Lalu ketika ditanyai apakah upaya penataan pengeras suara masjid ini akan membatasi hak beribadat? Husain Abdullah mengatakan “justru ini untuk meningkatkan kualitas ibadah.” karena “Yang diatur ‘kan sekedar volume suara supaya lebih harmonis, terdengar lebih syahdu, dan agar orang lebih fokus untuk mendengarnya,” terangnya.
Semoga seluruh pengelola masjid untuk lebih bisa mengatur pengeras suara masjidnya masing-masing agar enak didengar dan tidak menimbulkan polusi suara.
Janganla speaker masjid menjadi pemicu kerusuhan seperti di Tanjung Balai yang menyebabkan mereka yang bernaung kehidupan dibawah Vihara dan gereja terluka hati dan perasaannya. Untuk kesekian kalinya Wakil Presiden Jusuf Kalla berseru pentingnya penataan pengeras suara masjid agar tidak mengganggu.
Menurut Jusuf Kalla, masalah teknis yang selalu kita bicarakan agar masjid itu di samping masalah pekerjaan tapi masih banyak masalah disebabkan karena loud speaker yang selalu saja saya sampaikan bahwa pengajian sebelum azan itu 25 menit, orang akan datang ke masjid.
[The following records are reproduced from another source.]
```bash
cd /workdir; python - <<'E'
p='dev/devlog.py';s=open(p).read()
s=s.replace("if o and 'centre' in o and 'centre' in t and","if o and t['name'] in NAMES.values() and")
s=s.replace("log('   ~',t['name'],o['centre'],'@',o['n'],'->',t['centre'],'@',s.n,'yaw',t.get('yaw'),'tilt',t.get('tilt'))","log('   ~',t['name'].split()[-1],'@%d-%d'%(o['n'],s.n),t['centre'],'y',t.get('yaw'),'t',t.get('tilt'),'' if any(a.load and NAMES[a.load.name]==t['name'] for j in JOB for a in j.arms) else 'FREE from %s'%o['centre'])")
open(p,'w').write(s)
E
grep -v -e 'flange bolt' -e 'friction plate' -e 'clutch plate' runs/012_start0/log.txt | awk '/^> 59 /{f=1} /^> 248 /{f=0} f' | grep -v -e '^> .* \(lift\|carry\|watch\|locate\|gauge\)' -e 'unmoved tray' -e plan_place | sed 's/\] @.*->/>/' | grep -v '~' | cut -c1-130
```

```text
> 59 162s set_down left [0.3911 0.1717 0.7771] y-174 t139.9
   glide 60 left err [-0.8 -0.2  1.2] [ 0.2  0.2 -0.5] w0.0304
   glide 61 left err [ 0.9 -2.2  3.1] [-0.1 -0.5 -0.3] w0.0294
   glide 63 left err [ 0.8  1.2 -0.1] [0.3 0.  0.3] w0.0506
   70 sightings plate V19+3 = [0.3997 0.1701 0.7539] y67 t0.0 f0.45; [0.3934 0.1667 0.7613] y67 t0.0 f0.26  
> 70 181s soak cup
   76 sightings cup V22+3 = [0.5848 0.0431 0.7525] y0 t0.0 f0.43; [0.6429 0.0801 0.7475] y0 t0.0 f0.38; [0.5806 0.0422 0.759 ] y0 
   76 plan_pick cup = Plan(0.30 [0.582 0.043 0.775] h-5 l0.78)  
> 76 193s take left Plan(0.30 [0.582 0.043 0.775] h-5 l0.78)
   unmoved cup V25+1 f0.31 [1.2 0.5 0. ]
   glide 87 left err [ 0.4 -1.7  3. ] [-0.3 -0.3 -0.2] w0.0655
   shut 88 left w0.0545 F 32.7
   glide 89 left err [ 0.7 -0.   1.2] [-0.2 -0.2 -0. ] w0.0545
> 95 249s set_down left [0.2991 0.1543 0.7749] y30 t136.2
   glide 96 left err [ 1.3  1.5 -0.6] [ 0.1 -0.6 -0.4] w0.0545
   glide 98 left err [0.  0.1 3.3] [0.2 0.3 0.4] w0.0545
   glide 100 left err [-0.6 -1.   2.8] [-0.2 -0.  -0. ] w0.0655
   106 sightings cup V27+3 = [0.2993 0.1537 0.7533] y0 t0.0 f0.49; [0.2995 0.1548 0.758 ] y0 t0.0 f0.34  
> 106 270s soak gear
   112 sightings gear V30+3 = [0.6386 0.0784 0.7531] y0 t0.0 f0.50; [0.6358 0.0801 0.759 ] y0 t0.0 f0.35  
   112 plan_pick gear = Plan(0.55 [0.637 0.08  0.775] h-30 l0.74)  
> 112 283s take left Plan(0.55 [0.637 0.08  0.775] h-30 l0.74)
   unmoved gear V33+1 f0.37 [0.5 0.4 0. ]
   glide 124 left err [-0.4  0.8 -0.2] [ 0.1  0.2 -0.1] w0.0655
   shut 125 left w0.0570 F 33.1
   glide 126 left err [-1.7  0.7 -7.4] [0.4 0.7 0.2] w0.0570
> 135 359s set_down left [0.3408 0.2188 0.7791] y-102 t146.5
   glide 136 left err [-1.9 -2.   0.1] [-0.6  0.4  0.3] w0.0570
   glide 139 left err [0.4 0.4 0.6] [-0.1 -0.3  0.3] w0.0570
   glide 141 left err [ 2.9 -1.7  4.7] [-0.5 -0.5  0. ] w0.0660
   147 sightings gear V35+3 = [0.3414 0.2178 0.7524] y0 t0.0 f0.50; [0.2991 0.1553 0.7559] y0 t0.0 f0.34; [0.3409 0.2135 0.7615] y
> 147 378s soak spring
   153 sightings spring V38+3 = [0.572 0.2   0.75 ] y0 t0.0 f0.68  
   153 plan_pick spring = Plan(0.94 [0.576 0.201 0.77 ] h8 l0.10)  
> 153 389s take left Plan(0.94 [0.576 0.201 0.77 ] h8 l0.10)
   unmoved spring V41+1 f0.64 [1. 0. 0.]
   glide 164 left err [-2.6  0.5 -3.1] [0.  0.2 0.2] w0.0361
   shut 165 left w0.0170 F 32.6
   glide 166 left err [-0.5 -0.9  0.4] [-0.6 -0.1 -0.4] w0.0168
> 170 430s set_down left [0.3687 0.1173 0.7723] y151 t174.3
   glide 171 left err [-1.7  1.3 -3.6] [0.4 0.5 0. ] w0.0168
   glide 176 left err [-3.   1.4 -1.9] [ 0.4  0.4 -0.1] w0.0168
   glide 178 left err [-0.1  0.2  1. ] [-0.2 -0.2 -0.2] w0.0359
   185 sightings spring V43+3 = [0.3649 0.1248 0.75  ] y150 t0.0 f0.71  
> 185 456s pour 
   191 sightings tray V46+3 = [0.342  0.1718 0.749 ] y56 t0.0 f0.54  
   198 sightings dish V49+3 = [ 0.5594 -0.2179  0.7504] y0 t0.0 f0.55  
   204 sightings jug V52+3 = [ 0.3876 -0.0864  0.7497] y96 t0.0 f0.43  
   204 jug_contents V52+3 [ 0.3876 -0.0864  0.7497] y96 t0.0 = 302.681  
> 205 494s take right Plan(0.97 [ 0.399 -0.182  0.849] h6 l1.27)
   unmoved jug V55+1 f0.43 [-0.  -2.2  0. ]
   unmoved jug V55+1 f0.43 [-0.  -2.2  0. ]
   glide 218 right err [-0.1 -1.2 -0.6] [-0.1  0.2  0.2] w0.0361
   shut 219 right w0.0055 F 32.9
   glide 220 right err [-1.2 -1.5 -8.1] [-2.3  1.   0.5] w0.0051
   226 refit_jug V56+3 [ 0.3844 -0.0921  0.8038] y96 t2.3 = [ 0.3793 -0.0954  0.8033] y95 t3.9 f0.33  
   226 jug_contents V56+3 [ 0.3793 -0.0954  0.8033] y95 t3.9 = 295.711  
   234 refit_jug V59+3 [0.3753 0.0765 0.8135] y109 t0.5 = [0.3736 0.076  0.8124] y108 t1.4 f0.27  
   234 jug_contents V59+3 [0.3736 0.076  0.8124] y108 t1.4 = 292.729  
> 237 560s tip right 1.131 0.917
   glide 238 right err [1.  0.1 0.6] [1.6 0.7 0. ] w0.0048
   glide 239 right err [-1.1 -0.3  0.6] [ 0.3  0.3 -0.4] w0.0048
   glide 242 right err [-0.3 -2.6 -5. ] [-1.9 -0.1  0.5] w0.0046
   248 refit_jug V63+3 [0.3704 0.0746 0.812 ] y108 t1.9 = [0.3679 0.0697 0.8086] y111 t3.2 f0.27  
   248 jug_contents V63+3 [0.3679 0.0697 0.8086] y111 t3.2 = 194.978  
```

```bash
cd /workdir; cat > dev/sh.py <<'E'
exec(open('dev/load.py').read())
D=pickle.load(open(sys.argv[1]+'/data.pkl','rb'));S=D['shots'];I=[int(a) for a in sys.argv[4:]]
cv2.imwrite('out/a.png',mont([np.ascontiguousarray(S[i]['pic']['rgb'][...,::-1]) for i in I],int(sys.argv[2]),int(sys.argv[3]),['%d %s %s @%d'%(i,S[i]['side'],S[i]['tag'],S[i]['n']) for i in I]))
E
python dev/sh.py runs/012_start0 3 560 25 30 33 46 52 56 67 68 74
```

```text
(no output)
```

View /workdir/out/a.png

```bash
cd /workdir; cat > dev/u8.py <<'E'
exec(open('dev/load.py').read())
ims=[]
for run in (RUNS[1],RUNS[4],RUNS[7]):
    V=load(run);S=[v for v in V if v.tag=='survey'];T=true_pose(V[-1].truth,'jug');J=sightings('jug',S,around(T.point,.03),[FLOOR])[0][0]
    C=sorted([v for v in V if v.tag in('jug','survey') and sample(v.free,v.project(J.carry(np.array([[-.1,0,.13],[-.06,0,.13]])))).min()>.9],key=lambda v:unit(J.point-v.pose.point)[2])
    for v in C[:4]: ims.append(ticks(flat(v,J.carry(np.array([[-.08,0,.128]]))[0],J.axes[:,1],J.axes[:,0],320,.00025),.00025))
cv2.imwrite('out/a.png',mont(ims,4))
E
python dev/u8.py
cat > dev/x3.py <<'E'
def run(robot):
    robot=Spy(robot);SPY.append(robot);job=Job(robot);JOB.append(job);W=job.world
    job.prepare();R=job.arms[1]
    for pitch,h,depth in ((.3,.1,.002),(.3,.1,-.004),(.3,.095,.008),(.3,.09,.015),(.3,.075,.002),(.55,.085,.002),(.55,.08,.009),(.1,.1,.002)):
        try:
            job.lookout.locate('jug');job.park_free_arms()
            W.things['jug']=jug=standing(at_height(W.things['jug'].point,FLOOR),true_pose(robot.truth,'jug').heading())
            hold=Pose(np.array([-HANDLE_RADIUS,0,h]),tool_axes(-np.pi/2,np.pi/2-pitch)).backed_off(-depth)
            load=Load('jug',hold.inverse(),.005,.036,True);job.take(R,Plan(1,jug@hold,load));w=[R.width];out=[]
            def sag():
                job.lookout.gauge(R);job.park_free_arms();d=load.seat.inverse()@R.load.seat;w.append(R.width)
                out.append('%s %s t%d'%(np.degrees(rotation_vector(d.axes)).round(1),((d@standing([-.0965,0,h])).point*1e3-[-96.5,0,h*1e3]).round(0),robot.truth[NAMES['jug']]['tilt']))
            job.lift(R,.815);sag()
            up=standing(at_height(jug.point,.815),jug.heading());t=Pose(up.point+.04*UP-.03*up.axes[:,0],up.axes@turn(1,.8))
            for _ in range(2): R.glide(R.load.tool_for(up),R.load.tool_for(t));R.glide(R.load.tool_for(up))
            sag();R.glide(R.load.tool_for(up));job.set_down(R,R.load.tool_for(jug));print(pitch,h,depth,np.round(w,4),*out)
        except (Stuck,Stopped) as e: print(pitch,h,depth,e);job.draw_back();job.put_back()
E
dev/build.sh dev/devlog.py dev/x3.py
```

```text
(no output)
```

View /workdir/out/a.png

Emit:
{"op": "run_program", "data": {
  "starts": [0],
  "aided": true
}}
Nggak usah terlalu besar (suara speaker) karena mengganggu siapa saja.
Seperti dirilis DetikNews.com, Jusuf Kalla yang juga menjabat Ketua Umum Dewan Masjid Indonesia menyebutkan bahwa Indonesia memiliki masjid yang sangat banyak. Karena itu harus ada penataan agar tercipta harmoni antara masjid di lingkungan masyarakat.
Di Indonesia punya masjid terbanyak, hampir lebih 800 ribu masjid di Indonesia. Artinya setiap 250 orang Islam ada 1 masjid dan satu musala. Karena itulah, kadang-kadang suara azan saling bertentangan (bersahutan-red) akibat begitu banyaknya masjid.Jangan karena banyak masjid lalu seenaknya membunyikan speaker masdji dengan keras?Jangan terulang lagi, sekali lagi jangan terulang lagi.